Longitudinal ultrastructure study of islet amyloid in the HIP rat model of type 2 diabetes mellitus.

作者信息

Hayden Melvin R, Karuparthi Poorna R, Manrique Camila Margarita, Lastra Guido, Habibi Javad, Sowers James R

机构信息

Department of Internal Medicine, University of Missouri School of Medicine, Columbia, MO 65212, USA.

出版信息

Exp Biol Med (Maywood). 2007 Jun;232(6):772-9.

PMID:17526769
Abstract

In 2004, the human islet amyloid polypeptide (HIP) rat model was created by transfecting the Sprague-Dawley rat with the human islet amyloid polypeptide (hIAPP)-amylin gene. The objective of this study is to utilize the transmission electron microscope to study the longitudinal cellular and extracellular morphological changes within the islets of this model at 4, 8, and 14 months of age. It has been previously demonstrated that the 2-, 5-, and 10-month HIP models have no diabetes, impaired fasting glucose, and diabetes, respectively. The 4-month HIP model (FBS 123 mg/dl) demonstrated an abundance of beta-cells and insulin secretory granules with significant pericapillary and inter-beta-cell islet amyloid deposition. The 8-month model (FBS 187 mg/dl) demonstrated extensive islet amyloid deposition and marked changes of beta-cell apoptosis. The 14-month-old model (FBS 244 mg/dl) demonstrated islet and beta-cell atrophy with even greater amounts of extracellular islet amyloid compared to the 4-month-old and 8-month-old models. Functional beta cells were sparse and were associated with intra islet adipose deposition.
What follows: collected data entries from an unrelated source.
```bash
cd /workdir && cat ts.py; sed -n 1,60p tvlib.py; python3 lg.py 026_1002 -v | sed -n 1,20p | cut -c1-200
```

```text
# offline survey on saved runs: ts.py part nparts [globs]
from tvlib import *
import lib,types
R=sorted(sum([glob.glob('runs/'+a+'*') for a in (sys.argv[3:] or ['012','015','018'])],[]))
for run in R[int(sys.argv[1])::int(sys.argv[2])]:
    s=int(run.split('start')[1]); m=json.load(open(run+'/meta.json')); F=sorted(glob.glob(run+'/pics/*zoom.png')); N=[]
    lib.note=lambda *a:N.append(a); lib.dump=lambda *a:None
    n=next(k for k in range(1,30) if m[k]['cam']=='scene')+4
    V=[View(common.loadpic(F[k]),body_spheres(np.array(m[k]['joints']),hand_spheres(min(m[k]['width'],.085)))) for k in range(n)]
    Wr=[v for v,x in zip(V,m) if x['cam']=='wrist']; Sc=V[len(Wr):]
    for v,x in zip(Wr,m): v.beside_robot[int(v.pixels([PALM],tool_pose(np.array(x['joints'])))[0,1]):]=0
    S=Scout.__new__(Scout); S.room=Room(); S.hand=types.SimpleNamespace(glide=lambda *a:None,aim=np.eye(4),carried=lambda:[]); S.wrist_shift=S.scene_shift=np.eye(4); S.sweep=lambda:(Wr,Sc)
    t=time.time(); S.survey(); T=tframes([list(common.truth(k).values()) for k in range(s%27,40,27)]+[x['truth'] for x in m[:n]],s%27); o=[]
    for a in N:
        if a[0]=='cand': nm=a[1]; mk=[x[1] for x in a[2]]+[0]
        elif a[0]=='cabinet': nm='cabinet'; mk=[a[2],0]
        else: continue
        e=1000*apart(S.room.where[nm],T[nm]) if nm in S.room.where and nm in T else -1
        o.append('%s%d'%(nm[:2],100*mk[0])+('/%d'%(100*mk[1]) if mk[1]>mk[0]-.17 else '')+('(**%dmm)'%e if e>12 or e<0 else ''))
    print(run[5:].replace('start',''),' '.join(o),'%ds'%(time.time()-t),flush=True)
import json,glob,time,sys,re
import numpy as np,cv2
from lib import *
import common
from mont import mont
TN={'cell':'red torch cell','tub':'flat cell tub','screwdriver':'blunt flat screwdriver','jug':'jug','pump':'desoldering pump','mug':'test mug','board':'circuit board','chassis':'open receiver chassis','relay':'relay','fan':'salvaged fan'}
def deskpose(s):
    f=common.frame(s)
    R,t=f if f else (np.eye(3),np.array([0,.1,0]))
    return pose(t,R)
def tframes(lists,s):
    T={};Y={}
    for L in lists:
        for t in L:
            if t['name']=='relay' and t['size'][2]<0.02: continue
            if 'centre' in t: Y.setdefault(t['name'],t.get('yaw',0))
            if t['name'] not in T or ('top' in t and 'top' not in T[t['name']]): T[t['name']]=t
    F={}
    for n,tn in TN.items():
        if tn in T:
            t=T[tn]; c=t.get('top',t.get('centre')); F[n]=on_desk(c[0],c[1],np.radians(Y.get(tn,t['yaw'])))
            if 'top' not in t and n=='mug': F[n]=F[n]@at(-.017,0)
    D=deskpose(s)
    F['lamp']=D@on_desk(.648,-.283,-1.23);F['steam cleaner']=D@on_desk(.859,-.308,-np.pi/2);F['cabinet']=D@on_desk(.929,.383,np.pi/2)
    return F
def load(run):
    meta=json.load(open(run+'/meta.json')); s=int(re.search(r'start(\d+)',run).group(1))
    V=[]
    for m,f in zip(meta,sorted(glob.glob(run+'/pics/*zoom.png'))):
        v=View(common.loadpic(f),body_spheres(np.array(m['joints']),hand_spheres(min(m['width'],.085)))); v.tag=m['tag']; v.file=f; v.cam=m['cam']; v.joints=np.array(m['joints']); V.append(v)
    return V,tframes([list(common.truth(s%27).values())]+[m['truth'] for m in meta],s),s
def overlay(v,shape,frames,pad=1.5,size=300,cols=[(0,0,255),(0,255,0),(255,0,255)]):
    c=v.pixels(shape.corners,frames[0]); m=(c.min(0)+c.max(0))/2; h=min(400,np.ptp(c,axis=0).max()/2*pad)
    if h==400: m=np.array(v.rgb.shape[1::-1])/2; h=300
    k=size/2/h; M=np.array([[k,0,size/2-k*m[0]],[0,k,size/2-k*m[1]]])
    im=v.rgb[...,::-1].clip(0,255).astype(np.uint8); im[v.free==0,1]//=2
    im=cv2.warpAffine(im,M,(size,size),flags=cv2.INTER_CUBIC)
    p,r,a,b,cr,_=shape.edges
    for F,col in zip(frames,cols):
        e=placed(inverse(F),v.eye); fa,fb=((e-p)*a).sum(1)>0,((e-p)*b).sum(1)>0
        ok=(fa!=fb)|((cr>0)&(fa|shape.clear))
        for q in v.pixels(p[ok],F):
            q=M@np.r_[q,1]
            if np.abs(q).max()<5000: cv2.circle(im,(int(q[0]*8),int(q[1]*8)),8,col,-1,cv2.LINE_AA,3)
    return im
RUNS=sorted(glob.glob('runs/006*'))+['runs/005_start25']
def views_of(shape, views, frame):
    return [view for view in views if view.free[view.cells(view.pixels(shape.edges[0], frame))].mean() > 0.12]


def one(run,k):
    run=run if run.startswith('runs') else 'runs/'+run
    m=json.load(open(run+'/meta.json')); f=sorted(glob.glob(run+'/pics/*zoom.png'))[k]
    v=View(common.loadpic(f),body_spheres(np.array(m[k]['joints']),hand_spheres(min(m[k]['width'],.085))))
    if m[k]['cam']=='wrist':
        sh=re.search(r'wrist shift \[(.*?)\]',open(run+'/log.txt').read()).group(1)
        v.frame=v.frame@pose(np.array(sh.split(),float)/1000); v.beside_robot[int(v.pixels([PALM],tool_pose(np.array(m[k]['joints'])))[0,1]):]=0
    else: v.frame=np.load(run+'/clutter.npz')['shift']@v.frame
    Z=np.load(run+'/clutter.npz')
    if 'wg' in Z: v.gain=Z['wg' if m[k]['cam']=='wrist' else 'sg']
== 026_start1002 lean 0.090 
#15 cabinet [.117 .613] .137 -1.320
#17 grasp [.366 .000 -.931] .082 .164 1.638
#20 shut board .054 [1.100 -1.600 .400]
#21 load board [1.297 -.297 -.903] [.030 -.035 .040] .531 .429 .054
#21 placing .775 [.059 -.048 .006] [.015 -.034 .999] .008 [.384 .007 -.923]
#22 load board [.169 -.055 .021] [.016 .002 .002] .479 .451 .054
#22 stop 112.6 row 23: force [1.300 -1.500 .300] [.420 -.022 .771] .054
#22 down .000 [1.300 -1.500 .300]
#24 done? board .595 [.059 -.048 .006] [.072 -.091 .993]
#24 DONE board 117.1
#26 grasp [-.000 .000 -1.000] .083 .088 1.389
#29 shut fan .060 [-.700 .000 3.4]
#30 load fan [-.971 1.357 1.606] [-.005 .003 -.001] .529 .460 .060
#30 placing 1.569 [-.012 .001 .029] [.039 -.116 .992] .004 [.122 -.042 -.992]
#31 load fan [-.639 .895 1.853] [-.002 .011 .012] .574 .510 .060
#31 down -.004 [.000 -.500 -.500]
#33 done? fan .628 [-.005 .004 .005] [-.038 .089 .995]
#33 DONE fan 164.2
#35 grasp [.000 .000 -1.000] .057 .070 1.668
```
These findings of ultrastructure cellular and extracellular morphological longitudinal remodeling changes in this novel animal model of type 2 diabetes may provide investigators with a better understanding regarding the role of islet amyloid in human islet.

摘要

2004年,通过将人胰岛淀粉样多肽(hIAPP)-胰淀素基因转染到斯普拉格-道利大鼠体内,创建了人胰岛淀粉样多肽(HIP)大鼠模型。本研究的目的是利用透射电子显微镜研究该模型在4个月、8个月和14个月龄时胰岛内细胞和细胞外形态的纵向变化。此前已证明,2个月、5个月和10个月的HIP模型分别没有糖尿病、空腹血糖受损和糖尿病。4个月的HIP模型(空腹血糖123mg/dl)显示β细胞和胰岛素分泌颗粒丰富,毛细血管周围和β细胞间有大量胰岛淀粉样沉积。8个月的模型(空腹血糖187mg/dl)显示广泛的胰岛淀粉样沉积和β细胞凋亡的明显变化。14个月大的模型(空腹血糖244mg/dl)显示胰岛和β细胞萎缩,与4个月和8个月大的模型相比,细胞外胰岛淀粉样物质含量更高。功能性β细胞稀少,且与胰岛内脂肪沉积有关。在这个新的2型糖尿病动物模型中,超微结构细胞和细胞外形态纵向重塑变化的这些发现,可能会让研究人员更好地了解胰岛淀粉样蛋白在人类胰岛中的作用。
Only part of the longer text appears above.